At St Martin’s we omitted verses 14-16. Some might suggest my motive here is to protect Paul from the accusation of anti-semitism. Reading anti-semitism into N. T. texts remains something of a controversial issue among biblical commentators – but that debate is for another time. We are omitting these verses not because they imply Paul’s anti-semitism but because they risk validating ours. Whatever Paul’s intention, we can only hear him through the lens of our context – one shaped by the subsequent centuries of Christian antisemitism. Whether we are personally conscious of it or not – culturally, antisemitism remains a veil – concealing from us the very experience Paul longs for the followers of Jesus to have – which is he writes:

All of us, with unveiled faces, seeing the glory of the Lord as though reflected in a mirror, are being transformed into the same image from one degree of glory to another.

This is the freedom of those whose minds are no longer clouded by the veil that obscures from them the realization that our differences are not abolished but become reconciled in Christ.
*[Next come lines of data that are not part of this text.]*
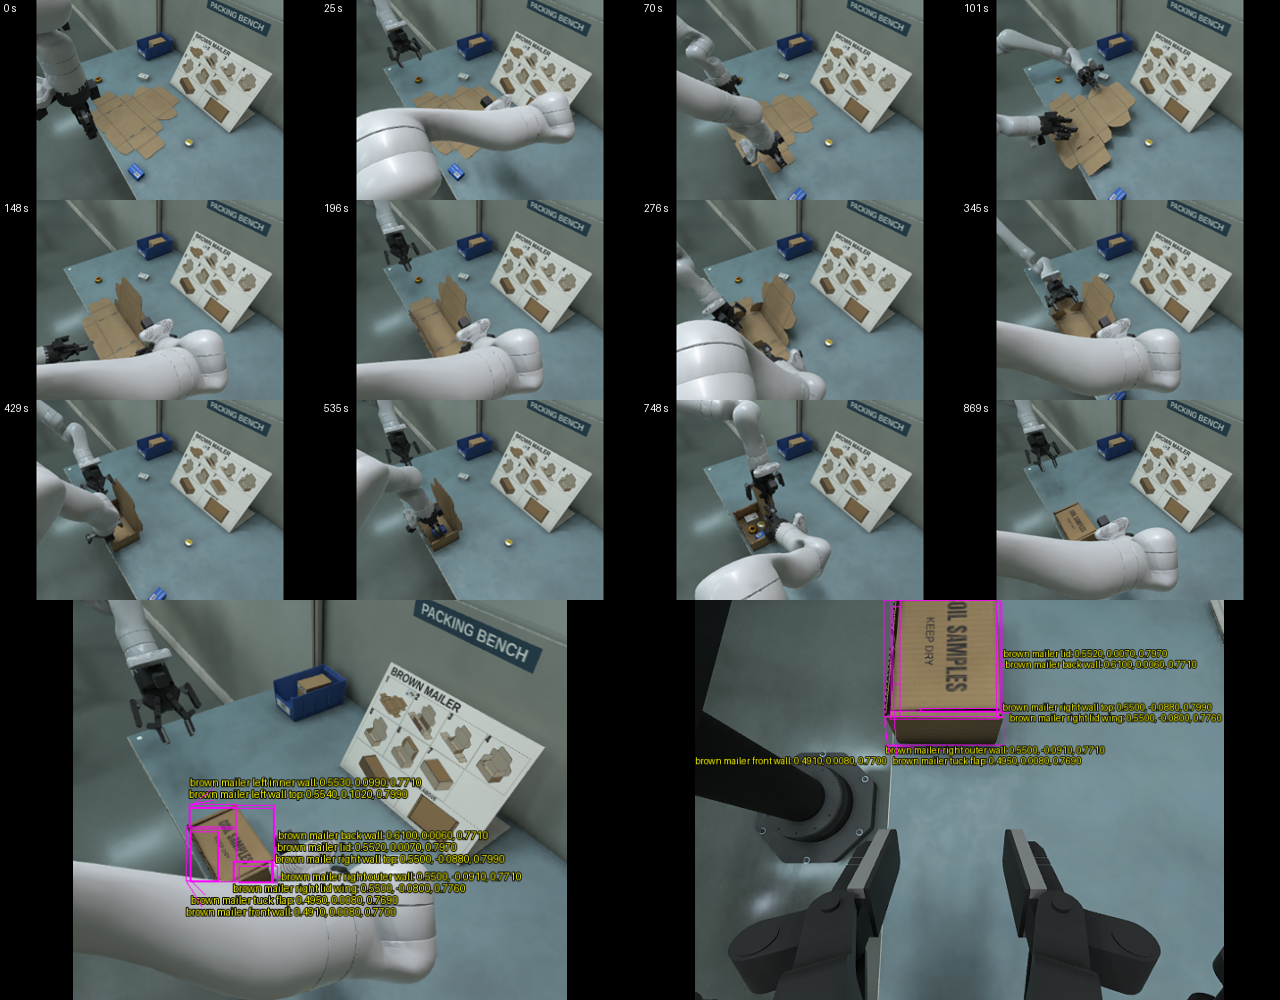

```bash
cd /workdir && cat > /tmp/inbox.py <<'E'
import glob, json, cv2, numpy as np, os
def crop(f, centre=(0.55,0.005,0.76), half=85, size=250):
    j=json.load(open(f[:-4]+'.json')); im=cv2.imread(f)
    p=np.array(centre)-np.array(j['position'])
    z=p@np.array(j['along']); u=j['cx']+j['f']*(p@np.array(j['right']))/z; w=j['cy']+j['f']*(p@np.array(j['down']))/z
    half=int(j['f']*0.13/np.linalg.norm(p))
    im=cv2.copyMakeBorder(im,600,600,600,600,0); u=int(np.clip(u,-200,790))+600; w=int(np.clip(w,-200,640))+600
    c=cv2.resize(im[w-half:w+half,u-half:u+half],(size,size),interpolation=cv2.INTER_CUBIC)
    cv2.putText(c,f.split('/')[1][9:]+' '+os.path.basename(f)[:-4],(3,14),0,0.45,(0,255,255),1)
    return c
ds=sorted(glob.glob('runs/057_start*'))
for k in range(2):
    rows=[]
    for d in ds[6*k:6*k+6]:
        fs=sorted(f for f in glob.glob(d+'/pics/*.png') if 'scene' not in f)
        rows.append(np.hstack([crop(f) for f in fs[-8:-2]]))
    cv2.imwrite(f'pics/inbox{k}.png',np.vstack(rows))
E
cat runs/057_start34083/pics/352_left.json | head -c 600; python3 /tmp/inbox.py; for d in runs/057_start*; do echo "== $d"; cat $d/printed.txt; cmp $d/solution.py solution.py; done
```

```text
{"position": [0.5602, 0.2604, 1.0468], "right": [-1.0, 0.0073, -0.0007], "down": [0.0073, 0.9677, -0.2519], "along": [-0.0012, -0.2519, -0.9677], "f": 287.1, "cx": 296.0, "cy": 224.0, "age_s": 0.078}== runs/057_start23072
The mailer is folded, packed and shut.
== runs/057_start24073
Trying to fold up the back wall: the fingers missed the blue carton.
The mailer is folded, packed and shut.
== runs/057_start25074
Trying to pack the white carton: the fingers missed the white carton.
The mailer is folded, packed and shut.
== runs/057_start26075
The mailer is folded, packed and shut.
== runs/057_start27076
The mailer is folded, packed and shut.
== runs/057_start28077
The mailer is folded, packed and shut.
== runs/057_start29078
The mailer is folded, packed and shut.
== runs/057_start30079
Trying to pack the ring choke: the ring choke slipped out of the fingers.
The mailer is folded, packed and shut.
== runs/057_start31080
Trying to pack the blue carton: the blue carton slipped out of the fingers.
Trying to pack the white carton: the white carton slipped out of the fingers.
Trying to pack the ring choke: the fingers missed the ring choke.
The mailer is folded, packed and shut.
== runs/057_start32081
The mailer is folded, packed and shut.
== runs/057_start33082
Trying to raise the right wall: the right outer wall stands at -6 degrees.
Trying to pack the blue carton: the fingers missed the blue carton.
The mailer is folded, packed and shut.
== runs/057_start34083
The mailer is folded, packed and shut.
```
The Archbishops of Canterbury and York, historically the two most venerable Primates in the Anglican Communion, have written a prayer for Ukraine which we will use as our Eucharistic intention. In the name of the Prince of Peace they ask us to pray for the people of Ukraine, for peace and the laying down of weapons, along with prayer for all whose lives will be changed or destroyed in this avoidable conflict.  But what their prayer does not address and maybe it cannot address is that while peace remains the hope of the holy, what are we to do when peace comes under attack?

On this Transfiguration Sunday, the Sunday before we begin Lent’s penitential season, it is the spiritual veil that insulates us from an encounter with the searing energy of the holy that should focus our attention as we reflect upon the meaning of Jesus’ transfiguration.

Jesus is the Prince of Peace, but the reign of peace – while a holy hope is not the default of this world. God’s peace comes only when we, as God’s agents in this world -with unveiled faces behold the glory of the Lord reflected in the world about us – are willing to stand firm in the cause of peace and when called upon -to pay the price of its defense.